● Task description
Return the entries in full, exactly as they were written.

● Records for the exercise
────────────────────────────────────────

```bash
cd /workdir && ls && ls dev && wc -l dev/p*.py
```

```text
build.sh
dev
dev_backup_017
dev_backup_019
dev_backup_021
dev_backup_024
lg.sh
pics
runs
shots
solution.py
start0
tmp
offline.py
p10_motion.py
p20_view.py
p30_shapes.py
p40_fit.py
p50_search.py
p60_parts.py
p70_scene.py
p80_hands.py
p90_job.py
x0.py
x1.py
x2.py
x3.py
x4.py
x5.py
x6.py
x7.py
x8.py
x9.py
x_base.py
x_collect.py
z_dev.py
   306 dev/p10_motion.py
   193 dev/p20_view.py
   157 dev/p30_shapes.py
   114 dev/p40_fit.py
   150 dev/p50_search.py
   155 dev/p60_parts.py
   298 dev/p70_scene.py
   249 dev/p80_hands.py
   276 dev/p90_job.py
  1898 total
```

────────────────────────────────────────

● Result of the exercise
```bash
cd /workdir && ls && ls dev && wc -l dev/p*.py
```

```text
build.sh
dev
dev_backup_017
dev_backup_019
dev_backup_021
dev_backup_024
lg.sh
pics
runs
shots
solution.py
start0
tmp
offline.py
p10_motion.py
p20_view.py
p30_shapes.py
p40_fit.py
p50_search.py
p60_parts.py
p70_scene.py
p80_hands.py
p90_job.py
x0.py
x1.py
x2.py
x3.py
x4.py
x5.py
x6.py
x7.py
x8.py
x9.py
x_base.py
x_collect.py
z_dev.py
   306 dev/p10_motion.py
   193 dev/p20_view.py
   157 dev/p30_shapes.py
   114 dev/p40_fit.py
   150 dev/p50_search.py
   155 dev/p60_parts.py
   298 dev/p70_scene.py
   249 dev/p80_hands.py
   276 dev/p90_job.py
  1898 total
```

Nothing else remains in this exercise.